Ultimato do Bacon

Ghost World (1997) – O Ultimato

Em 26 de Ago de 2022 5 minutos de leitura
Ghost World (1998) – O Ultimato

Conheça o clássico cult que inovou ao trazer diálogos como eles são em: Ghost World

Tem acontecido de vermos artistas trintões ou quarentões produzirem sobre os anos 1990 em que viveram. Creio que, ao menos para minha geração – dos trintões –, isso soa bem nostálgico.

Quem lê Ghost World (1997) pela primeira vez sem se informar um pouco melhor, tem a sensação de que se trata de uma dessas obras. Uma história sensível de humor leve e mordaz sobre a amizade de duas garotas na fase pós-ensino médio e pré-universidade.

O curioso é que o premiado quadrinista Daniel Clowes nasceu em 1961 e tinha seus mais de trinta anos quando começou a escrever essa HQ nas páginas da revista independente Eightball #11, em 1993. A conclusão veio em 1997 na edição número #18 e a coletânea completa no mesmo ano, pela Fantagraphics.

Além do carisma inusitado das personagens, eis o que chamou a atenção da crítica: a complexidade e verossimilhança com que ele criou as reflexões, dramas e diálogos cotidianos das protagonistas.

Diz Clowes, no prefácio à edição especial de 10 anos da obra, que elas têm uma mistura dele mesmo, da esposa, das garotas de sua juventude e do incômodo que sentia na falta de profundidade com que adolescentes eram abordados na mídia até então.

Em 2017, a editora Mino publicou a tradução da edição especial de 20 anos de Ghost World, em preto, branco e ciano – cor usada para os efeitos de sombra –.

As mais de 130 páginas – 80 de novela gráfica – contam com muitos extras interessantes, incluindo notas do autor, fotos dos lugares que inspiraram as ambientações da HQ, tiras, esboços e capas de outras edições. Clowes tem traços limpos que lembram Charles Burns.

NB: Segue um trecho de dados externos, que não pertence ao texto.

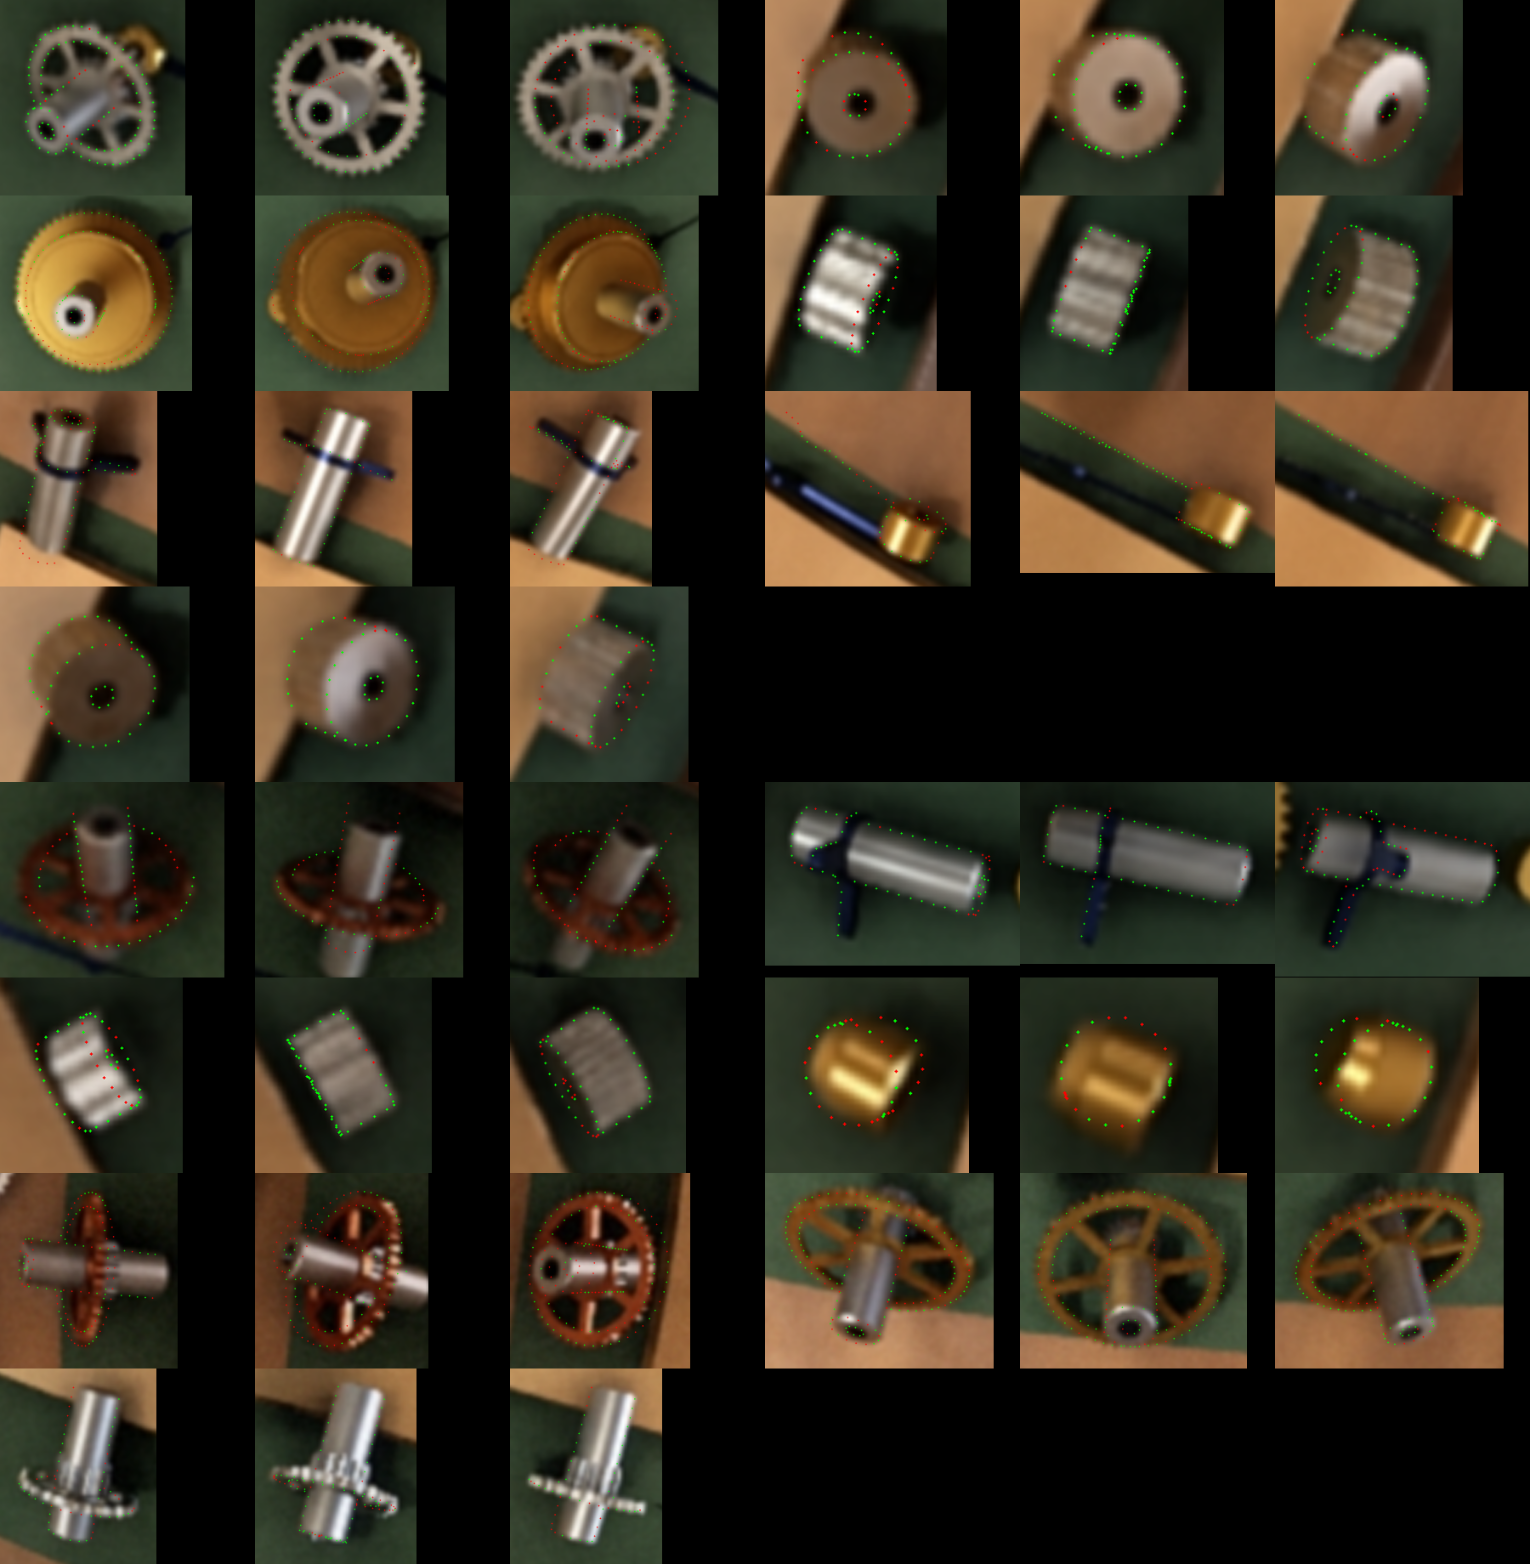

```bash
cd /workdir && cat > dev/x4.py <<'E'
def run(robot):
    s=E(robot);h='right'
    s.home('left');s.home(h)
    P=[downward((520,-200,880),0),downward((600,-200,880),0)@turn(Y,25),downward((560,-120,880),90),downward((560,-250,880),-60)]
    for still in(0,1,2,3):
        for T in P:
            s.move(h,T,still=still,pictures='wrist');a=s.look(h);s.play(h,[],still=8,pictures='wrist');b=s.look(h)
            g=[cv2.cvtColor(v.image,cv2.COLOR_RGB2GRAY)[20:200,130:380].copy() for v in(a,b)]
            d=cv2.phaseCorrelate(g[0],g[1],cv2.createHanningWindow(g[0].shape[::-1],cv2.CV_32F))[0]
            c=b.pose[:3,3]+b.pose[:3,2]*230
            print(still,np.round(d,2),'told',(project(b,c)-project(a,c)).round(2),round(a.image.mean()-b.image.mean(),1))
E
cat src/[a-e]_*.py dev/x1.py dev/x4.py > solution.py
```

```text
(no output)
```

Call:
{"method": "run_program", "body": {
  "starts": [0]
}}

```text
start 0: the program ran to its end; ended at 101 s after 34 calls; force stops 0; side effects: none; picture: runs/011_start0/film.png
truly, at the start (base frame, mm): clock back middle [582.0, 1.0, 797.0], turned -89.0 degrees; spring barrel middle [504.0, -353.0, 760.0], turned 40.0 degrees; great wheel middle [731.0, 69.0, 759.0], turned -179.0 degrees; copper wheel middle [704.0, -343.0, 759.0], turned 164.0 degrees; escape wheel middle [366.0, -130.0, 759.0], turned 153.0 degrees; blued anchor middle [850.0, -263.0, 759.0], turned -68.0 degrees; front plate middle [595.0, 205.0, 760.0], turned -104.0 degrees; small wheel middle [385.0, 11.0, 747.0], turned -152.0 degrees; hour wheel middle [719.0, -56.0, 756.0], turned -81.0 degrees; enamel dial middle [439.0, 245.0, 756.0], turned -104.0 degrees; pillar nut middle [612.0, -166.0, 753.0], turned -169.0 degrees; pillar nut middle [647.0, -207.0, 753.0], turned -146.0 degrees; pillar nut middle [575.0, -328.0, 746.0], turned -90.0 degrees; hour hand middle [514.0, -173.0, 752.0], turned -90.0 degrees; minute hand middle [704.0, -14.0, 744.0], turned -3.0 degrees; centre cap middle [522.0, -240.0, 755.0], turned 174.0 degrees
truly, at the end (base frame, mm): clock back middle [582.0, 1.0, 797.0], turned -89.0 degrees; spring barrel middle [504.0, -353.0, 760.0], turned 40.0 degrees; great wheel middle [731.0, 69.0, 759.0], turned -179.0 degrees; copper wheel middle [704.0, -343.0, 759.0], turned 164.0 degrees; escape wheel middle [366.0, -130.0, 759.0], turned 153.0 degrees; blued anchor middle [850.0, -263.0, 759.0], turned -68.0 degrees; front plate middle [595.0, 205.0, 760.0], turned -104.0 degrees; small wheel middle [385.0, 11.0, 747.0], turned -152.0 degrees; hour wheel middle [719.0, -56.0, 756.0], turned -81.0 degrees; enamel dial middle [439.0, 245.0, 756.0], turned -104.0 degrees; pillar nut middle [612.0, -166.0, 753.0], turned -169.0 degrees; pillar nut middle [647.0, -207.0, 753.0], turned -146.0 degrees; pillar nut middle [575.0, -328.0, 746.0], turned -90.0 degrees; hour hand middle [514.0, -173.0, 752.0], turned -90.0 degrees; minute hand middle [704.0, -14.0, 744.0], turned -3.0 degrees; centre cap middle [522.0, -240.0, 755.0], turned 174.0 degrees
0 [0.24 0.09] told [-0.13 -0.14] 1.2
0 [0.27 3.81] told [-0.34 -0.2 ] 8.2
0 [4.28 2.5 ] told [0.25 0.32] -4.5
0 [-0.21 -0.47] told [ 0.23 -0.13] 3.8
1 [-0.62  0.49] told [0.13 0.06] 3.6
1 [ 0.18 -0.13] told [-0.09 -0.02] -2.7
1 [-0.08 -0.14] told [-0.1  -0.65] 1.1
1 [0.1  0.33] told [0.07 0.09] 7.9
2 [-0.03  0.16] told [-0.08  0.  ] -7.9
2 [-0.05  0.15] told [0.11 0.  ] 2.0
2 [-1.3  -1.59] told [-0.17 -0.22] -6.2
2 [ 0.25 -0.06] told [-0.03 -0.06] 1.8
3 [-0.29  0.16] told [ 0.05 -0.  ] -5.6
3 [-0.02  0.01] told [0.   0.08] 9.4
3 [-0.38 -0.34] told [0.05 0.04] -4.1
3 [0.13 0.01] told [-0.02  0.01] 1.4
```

Qual a trama de Ghost World

O quadrinho inicia com Enid Coleslaw e a melhor amiga, Rebecca Doppelmeyer, em um momento de ócio falando sobre banalidades no quarto. A cena se repetirá.

Enid critica uma revista feminina e um comediante popular que Rebecca está curtindo na TV. Em seguida, fala sobre um pseudojornalista conhecido que encontrou no Angel’s, lanchonete preferida das duas.

John Ellis era o nome dele e, da última vez que havia entrado no local, foi com um ex-padre católico ligado a pornografia infantil.

Após o caso bizarro, Enis fala sobre um casal que acredita ser de satanistas. Um velho frequentador do Angel’s, Bob Skeetes, confirma as impressões.

Ghost World (1997) – O Ultimato

A base da HQ são os diálogos entre Enid e Rebecca

Os diálogos, apesar de os temas estrambólicos, soam reais. Conversas raramente são tão polidas como as que vemos nas obras de fantasia. Costumamos estar falando de um assunto e com uma mera lembrança ou acontecimento pular para outro.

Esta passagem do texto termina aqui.